What we need to do is to make male homosexuality mainstream. It needs to be out there in every man. Every man should be able to opt into it. It will shift the balance of power back towards men and away from women.
Remove the stigma and regain power – that should be the motto of every male.
Amaurys Arias
He has a bit of a gay vibe… But who cares?!… I can’t wait for the time, that what sex you are sleeping with is completely irrelevant. And people don’t fell the need to ask or hide it.
Peter McKinney
I don’t need him to be gay. Sorry, queens.
animaux
@Brian: Another deluded queer theorist?
Glücklich
@animaux:
Just ignore it and it’ll go away.
DarkZephyr
@Daveliam: Cam isn’t saying that Tom Hardy isn’t entitled to his privacy but to act like the question itself is douche baggy is lame in my opinion. If you ask Jennifer Aniston if she is dating anyone and she answers in the affirmative and tells us about the person that wold kinda indicate what her sexual preferences were, don’t you think? It is the same as asking if she were straight. The fact that he’s flipping out about it does make it seem like he thinks its dirty. He is aware of how it sounds too which is why he is trying to soften it with platitudes, but the platitudes work for shit.

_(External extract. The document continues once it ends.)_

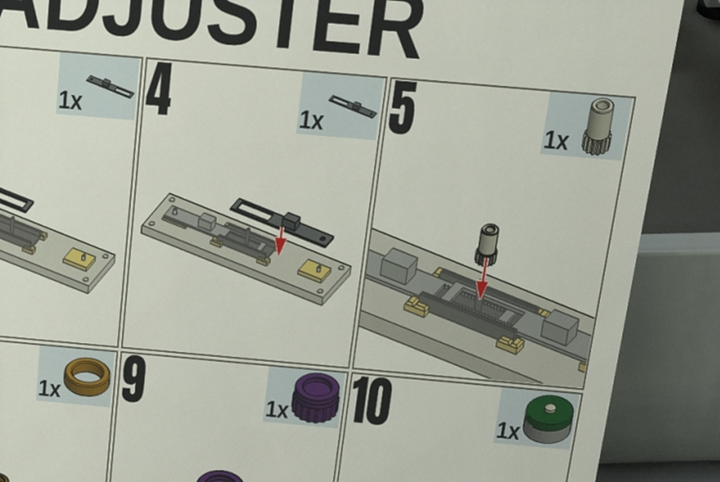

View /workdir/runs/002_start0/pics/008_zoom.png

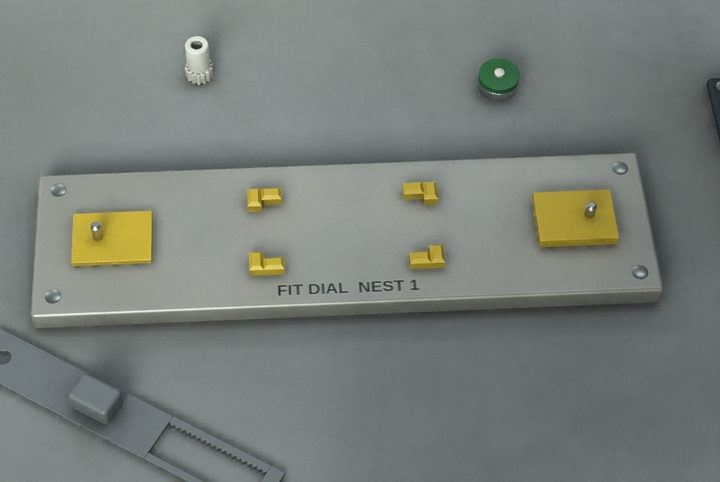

@Brian: “But don’t you think there is much more to your life than what you do in bed?”
There is much more to being gay than what I do in bed. Its funny that you have an issue with the word “gay” but not with the word “homosexuality”, given that “homosexuality” is the one based on what we do in bed. “Gay” is a much broader word. I like the word “gay” and your attempts to shame guys like me for it are rejected. Bye now.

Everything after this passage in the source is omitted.